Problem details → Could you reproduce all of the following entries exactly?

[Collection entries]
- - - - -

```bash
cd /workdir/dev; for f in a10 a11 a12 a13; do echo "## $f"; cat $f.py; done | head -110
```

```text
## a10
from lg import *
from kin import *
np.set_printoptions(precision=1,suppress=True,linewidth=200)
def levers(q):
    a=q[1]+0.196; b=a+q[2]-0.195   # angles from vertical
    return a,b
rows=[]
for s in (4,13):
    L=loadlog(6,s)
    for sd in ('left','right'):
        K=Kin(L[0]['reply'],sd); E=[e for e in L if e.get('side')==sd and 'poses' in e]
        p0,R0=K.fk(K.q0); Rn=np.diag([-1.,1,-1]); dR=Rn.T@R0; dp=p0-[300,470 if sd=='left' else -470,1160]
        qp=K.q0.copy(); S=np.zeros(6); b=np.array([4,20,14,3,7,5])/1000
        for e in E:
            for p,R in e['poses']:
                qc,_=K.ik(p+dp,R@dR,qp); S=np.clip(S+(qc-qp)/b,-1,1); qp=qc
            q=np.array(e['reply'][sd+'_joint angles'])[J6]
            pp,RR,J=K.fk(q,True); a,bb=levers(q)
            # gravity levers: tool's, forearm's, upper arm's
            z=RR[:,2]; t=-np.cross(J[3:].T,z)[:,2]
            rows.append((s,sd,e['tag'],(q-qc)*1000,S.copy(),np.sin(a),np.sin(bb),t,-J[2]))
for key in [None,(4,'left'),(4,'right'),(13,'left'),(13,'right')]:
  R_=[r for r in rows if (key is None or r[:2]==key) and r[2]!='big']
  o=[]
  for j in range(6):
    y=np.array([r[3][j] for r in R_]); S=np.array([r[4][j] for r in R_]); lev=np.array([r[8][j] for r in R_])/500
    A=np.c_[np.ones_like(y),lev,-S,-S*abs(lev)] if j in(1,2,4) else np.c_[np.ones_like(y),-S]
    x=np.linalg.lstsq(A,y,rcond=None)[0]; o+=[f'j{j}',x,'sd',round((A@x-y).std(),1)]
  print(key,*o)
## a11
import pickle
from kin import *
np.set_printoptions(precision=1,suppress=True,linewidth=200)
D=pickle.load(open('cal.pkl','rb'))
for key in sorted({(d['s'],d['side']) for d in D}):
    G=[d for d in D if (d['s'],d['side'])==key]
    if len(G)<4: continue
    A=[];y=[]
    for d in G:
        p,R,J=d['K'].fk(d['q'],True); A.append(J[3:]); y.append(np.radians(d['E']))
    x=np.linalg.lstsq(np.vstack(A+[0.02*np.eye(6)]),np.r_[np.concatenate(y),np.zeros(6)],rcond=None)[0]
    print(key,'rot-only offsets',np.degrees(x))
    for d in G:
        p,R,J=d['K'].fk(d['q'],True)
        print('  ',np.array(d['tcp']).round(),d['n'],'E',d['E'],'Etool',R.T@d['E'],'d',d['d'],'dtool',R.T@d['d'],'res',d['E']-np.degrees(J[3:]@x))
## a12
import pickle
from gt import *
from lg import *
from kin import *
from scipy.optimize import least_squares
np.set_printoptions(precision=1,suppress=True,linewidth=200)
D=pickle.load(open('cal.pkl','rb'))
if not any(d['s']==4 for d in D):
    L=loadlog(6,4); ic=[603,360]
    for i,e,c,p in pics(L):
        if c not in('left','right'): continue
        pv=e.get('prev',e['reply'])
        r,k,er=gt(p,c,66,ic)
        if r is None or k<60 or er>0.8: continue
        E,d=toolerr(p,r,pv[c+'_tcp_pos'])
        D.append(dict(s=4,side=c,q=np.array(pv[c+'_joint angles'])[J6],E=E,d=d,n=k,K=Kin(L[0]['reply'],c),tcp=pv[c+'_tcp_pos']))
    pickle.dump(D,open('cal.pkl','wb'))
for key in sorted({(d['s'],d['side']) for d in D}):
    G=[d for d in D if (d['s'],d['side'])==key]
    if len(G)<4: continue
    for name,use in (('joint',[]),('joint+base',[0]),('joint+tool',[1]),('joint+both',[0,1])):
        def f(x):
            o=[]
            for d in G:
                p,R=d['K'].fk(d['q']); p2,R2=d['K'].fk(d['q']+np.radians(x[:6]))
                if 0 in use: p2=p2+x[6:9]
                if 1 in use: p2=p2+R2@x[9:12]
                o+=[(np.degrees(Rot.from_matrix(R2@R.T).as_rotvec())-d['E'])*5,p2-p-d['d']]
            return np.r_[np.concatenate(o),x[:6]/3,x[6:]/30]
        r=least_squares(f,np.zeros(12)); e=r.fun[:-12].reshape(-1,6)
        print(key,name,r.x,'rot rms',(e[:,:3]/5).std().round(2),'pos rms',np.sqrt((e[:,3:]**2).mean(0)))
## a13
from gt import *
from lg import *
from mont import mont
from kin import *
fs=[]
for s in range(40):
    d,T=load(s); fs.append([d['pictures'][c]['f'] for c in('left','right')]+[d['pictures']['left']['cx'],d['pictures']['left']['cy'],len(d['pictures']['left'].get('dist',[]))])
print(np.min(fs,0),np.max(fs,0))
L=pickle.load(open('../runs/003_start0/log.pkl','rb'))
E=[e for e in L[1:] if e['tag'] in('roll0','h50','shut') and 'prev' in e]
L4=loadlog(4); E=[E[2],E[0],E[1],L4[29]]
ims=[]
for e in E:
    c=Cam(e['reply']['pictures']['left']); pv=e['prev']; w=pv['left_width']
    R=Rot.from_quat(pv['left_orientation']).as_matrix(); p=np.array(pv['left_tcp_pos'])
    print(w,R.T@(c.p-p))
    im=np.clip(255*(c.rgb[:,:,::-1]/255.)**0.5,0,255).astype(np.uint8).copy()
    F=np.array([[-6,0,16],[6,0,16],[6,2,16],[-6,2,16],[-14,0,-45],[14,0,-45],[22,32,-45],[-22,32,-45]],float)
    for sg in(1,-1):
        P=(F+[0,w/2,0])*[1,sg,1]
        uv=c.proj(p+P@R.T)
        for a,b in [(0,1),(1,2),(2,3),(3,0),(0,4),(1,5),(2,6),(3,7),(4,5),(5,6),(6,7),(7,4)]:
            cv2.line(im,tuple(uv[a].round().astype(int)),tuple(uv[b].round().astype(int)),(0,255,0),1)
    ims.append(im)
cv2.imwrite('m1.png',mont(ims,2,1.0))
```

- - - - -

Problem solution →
```bash
cd /workdir/dev; for f in a10 a11 a12 a13; do echo "## $f"; cat $f.py; done | head -110
```

```text
## a10
from lg import *
from kin import *
np.set_printoptions(precision=1,suppress=True,linewidth=200)
def levers(q):
    a=q[1]+0.196; b=a+q[2]-0.195   # angles from vertical
    return a,b
rows=[]
for s in (4,13):
    L=loadlog(6,s)
    for sd in ('left','right'):
        K=Kin(L[0]['reply'],sd); E=[e for e in L if e.get('side')==sd and 'poses' in e]
        p0,R0=K.fk(K.q0); Rn=np.diag([-1.,1,-1]); dR=Rn.T@R0; dp=p0-[300,470 if sd=='left' else -470,1160]
        qp=K.q0.copy(); S=np.zeros(6); b=np.array([4,20,14,3,7,5])/1000
        for e in E:
            for p,R in e['poses']:
                qc,_=K.ik(p+dp,R@dR,qp); S=np.clip(S+(qc-qp)/b,-1,1); qp=qc
            q=np.array(e['reply'][sd+'_joint angles'])[J6]
            pp,RR,J=K.fk(q,True); a,bb=levers(q)
            # gravity levers: tool's, forearm's, upper arm's
            z=RR[:,2]; t=-np.cross(J[3:].T,z)[:,2]
            rows.append((s,sd,e['tag'],(q-qc)*1000,S.copy(),np.sin(a),np.sin(bb),t,-J[2]))
for key in [None,(4,'left'),(4,'right'),(13,'left'),(13,'right')]:
  R_=[r for r in rows if (key is None or r[:2]==key) and r[2]!='big']
  o=[]
  for j in range(6):
    y=np.array([r[3][j] for r in R_]); S=np.array([r[4][j] for r in R_]); lev=np.array([r[8][j] for r in R_])/500
    A=np.c_[np.ones_like(y),lev,-S,-S*abs(lev)] if j in(1,2,4) else np.c_[np.ones_like(y),-S]
    x=np.linalg.lstsq(A,y,rcond=None)[0]; o+=[f'j{j}',x,'sd',round((A@x-y).std(),1)]
  print(key,*o)
## a11
import pickle
from kin import *
np.set_printoptions(precision=1,suppress=True,linewidth=200)
D=pickle.load(open('cal.pkl','rb'))
for key in sorted({(d['s'],d['side']) for d in D}):
    G=[d for d in D if (d['s'],d['side'])==key]
    if len(G)<4: continue
    A=[];y=[]
    for d in G:
        p,R,J=d['K'].fk(d['q'],True); A.append(J[3:]); y.append(np.radians(d['E']))
    x=np.linalg.lstsq(np.vstack(A+[0.02*np.eye(6)]),np.r_[np.concatenate(y),np.zeros(6)],rcond=None)[0]
    print(key,'rot-only offsets',np.degrees(x))
    for d in G:
        p,R,J=d['K'].fk(d['q'],True)
        print('  ',np.array(d['tcp']).round(),d['n'],'E',d['E'],'Etool',R.T@d['E'],'d',d['d'],'dtool',R.T@d['d'],'res',d['E']-np.degrees(J[3:]@x))
## a12
import pickle
from gt import *
from lg import *
from kin import *
from scipy.optimize import least_squares
np.set_printoptions(precision=1,suppress=True,linewidth=200)
D=pickle.load(open('cal.pkl','rb'))
if not any(d['s']==4 for d in D):
    L=loadlog(6,4); ic=[603,360]
    for i,e,c,p in pics(L):
        if c not in('left','right'): continue
        pv=e.get('prev',e['reply'])
        r,k,er=gt(p,c,66,ic)
        if r is None or k<60 or er>0.8: continue
        E,d=toolerr(p,r,pv[c+'_tcp_pos'])
        D.append(dict(s=4,side=c,q=np.array(pv[c+'_joint angles'])[J6],E=E,d=d,n=k,K=Kin(L[0]['reply'],c),tcp=pv[c+'_tcp_pos']))
    pickle.dump(D,open('cal.pkl','wb'))
for key in sorted({(d['s'],d['side']) for d in D}):
    G=[d for d in D if (d['s'],d['side'])==key]
    if len(G)<4: continue
    for name,use in (('joint',[]),('joint+base',[0]),('joint+tool',[1]),('joint+both',[0,1])):
        def f(x):
            o=[]
            for d in G:
                p,R=d['K'].fk(d['q']); p2,R2=d['K'].fk(d['q']+np.radians(x[:6]))
                if 0 in use: p2=p2+x[6:9]
                if 1 in use: p2=p2+R2@x[9:12]
                o+=[(np.degrees(Rot.from_matrix(R2@R.T).as_rotvec())-d['E'])*5,p2-p-d['d']]
            return np.r_[np.concatenate(o),x[:6]/3,x[6:]/30]
        r=least_squares(f,np.zeros(12)); e=r.fun[:-12].reshape(-1,6)
        print(key,name,r.x,'rot rms',(e[:,:3]/5).std().round(2),'pos rms',np.sqrt((e[:,3:]**2).mean(0)))
## a13
from gt import *
from lg import *
from mont import mont
from kin import *
fs=[]
for s in range(40):
    d,T=load(s); fs.append([d['pictures'][c]['f'] for c in('left','right')]+[d['pictures']['left']['cx'],d['pictures']['left']['cy'],len(d['pictures']['left'].get('dist',[]))])
print(np.min(fs,0),np.max(fs,0))
L=pickle.load(open('../runs/003_start0/log.pkl','rb'))
E=[e for e in L[1:] if e['tag'] in('roll0','h50','shut') and 'prev' in e]
L4=loadlog(4); E=[E[2],E[0],E[1],L4[29]]
ims=[]
for e in E:
    c=Cam(e['reply']['pictures']['left']); pv=e['prev']; w=pv['left_width']
    R=Rot.from_quat(pv['left_orientation']).as_matrix(); p=np.array(pv['left_tcp_pos'])
    print(w,R.T@(c.p-p))
    im=np.clip(255*(c.rgb[:,:,::-1]/255.)**0.5,0,255).astype(np.uint8).copy()
    F=np.array([[-6,0,16],[6,0,16],[6,2,16],[-6,2,16],[-14,0,-45],[14,0,-45],[22,32,-45],[-22,32,-45]],float)
    for sg in(1,-1):
        P=(F+[0,w/2,0])*[1,sg,1]
        uv=c.proj(p+P@R.T)
        for a,b in [(0,1),(1,2),(2,3),(3,0),(0,4),(1,5),(2,6),(3,7),(4,5),(5,6),(6,7),(7,4)]:
            cv2.line(im,tuple(uv[a].round().astype(int)),tuple(uv[b].round().astype(int)),(0,255,0),1)
    ims.append(im)
cv2.imwrite('m1.png',mont(ims,2,1.0))
```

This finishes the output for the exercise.